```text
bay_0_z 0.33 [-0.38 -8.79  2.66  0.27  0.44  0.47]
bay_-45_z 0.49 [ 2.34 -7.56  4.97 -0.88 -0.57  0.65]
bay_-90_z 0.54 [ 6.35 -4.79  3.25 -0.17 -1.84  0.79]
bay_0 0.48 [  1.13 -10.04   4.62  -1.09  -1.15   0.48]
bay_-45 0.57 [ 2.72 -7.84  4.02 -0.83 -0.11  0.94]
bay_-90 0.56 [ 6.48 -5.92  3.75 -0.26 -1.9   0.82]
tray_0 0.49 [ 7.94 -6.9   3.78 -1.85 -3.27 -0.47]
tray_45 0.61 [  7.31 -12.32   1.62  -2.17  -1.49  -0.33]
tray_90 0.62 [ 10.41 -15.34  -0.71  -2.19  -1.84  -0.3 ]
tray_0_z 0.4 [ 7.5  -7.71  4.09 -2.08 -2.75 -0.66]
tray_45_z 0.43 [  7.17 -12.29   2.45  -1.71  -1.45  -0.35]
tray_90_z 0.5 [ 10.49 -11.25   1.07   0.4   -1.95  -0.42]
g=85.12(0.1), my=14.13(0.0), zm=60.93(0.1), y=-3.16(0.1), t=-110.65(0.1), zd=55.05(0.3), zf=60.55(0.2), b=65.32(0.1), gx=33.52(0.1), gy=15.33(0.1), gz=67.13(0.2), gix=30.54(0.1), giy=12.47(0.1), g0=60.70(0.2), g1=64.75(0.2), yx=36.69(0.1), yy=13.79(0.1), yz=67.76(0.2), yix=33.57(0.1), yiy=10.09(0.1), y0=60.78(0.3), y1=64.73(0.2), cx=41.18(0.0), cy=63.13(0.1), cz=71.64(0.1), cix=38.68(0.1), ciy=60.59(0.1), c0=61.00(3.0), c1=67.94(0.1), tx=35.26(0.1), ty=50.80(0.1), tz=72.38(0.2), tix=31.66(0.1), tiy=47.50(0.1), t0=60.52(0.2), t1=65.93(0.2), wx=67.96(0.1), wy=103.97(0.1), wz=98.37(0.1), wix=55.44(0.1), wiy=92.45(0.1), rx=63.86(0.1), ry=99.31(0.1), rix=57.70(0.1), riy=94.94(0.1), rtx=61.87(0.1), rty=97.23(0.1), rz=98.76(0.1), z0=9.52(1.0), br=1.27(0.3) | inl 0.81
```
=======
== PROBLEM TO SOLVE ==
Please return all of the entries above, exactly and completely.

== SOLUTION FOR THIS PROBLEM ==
```text
bay_0_z 0.33 [-0.38 -8.79  2.66  0.27  0.44  0.47]
bay_-45_z 0.49 [ 2.34 -7.56  4.97 -0.88 -0.57  0.65]
bay_-90_z 0.54 [ 6.35 -4.79  3.25 -0.17 -1.84  0.79]
bay_0 0.48 [  1.13 -10.04   4.62  -1.09  -1.15   0.48]
bay_-45 0.57 [ 2.72 -7.84  4.02 -0.83 -0.11  0.94]
bay_-90 0.56 [ 6.48 -5.92  3.75 -0.26 -1.9   0.82]
tray_0 0.49 [ 7.94 -6.9   3.78 -1.85 -3.27 -0.47]
tray_45 0.61 [  7.31 -12.32   1.62  -2.17  -1.49  -0.33]
tray_90 0.62 [ 10.41 -15.34  -0.71  -2.19  -1.84  -0.3 ]
tray_0_z 0.4 [ 7.5  -7.71  4.09 -2.08 -2.75 -0.66]
tray_45_z 0.43 [  7.17 -12.29   2.45  -1.71  -1.45  -0.35]
tray_90_z 0.5 [ 10.49 -11.25   1.07   0.4   -1.95  -0.42]
g=85.12(0.1), my=14.13(0.0), zm=60.93(0.1), y=-3.16(0.1), t=-110.65(0.1), zd=55.05(0.3), zf=60.55(0.2), b=65.32(0.1), gx=33.52(0.1), gy=15.33(0.1), gz=67.13(0.2), gix=30.54(0.1), giy=12.47(0.1), g0=60.70(0.2), g1=64.75(0.2), yx=36.69(0.1), yy=13.79(0.1), yz=67.76(0.2), yix=33.57(0.1), yiy=10.09(0.1), y0=60.78(0.3), y1=64.73(0.2), cx=41.18(0.0), cy=63.13(0.1), cz=71.64(0.1), cix=38.68(0.1), ciy=60.59(0.1), c0=61.00(3.0), c1=67.94(0.1), tx=35.26(0.1), ty=50.80(0.1), tz=72.38(0.2), tix=31.66(0.1), tiy=47.50(0.1), t0=60.52(0.2), t1=65.93(0.2), wx=67.96(0.1), wy=103.97(0.1), wz=98.37(0.1), wix=55.44(0.1), wiy=92.45(0.1), rx=63.86(0.1), ry=99.31(0.1), rix=57.70(0.1), riy=94.94(0.1), rtx=61.87(0.1), rty=97.23(0.1), rz=98.76(0.1), z0=9.52(1.0), br=1.27(0.3) | inl 0.81
```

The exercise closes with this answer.